As often as they do this, I know I shouldn’t bite because it only makes things worse, but I can’t help it. After all, I’m not known for keeping my temper reigned in.
“Sure he is. Look at how she’s all cuddled up to him. One day, Lani’s gonna see the light and they’ll get together. Just you wait and see,” he chuckles before jogging back toward the house.
He’s lucky he ran because mark my words, Lani is mine and God help anyone who says otherwise when I big enough to defend my claim.
Chapter Three
Blake
I’ve promised it a thousand time and thought about it a million more, but so help me, this time I’m gonna follow through. Lani’s ass is mine when I get a hold of her.
“Take a deep breath, brother, and remember that you love her before you kill her,” Brendan tries to reason with me.
I know he’s right. Fuck, do I know it, but that does nothing to abate the rage simmering just below the deep-seated lust and unconditional love I have for the demon from hell.
My baby.
She actually defaced m
y precious baby.
Part of me can’t believe it, but the other part can’t quite get past how proud I am of Lani for coming up with such brutal retribution. Sure, I’ve been teaching Lani for years how to hit people where it hurts because payback’s a bitch and all that, but I didn’t think she’d ever use all that knowledge against me.

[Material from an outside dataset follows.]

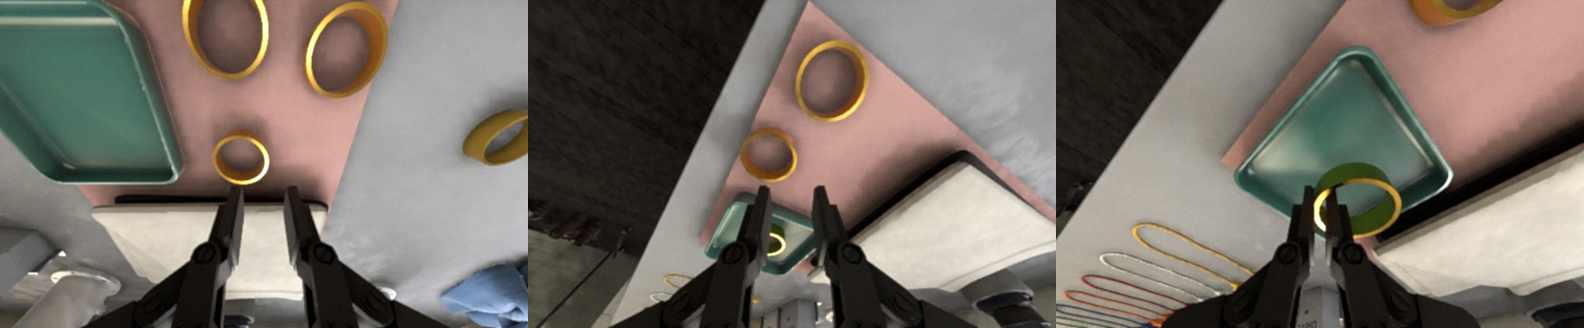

In hindsight, I should’ve seen it coming. I sort of deserved some sort of retaliation after the clusterfuck today turned into. But my baby being vandalized? No, that was a step too far.
“Motherfucker,” I curse as I try to no avail to scrub another layer of powder-blue paint off the driver's side door.
“You’re a dumbass,” Brendan huffs, sliding to the ground beside me. With his arms crossed over his chest, he adds, “What’d you think she’d do after all the shit you put her through today? Lani’s not the smile and nod or cry and hide type, bro.”
“Yeah, no shit,” I mutter, foregoing my paint removal detail for now.
Tomorrow, I promise myself. Tomorrow, I’ll spend all day giving my baby the attention she deserves and putting her to rights.
My 1970 cherry-red Dodge Challenger was literally a piece of shit when I found her rusting away in the back of a salvage yard two years ago. She may have only cost me nine-hundred dollars to buy, but it took two years and every cent I’ve earned working for my old man during that time to restore her to the beauty she was before Lani got her hands on her today.
To say, Betty - yes, I named my baby - is my pride and joy would be an understatement. There is only one thing that means more to me, but right now, she’s dead to me so I choose to focus on the one woman in my life that’s never done me wrong, aside from my Mom.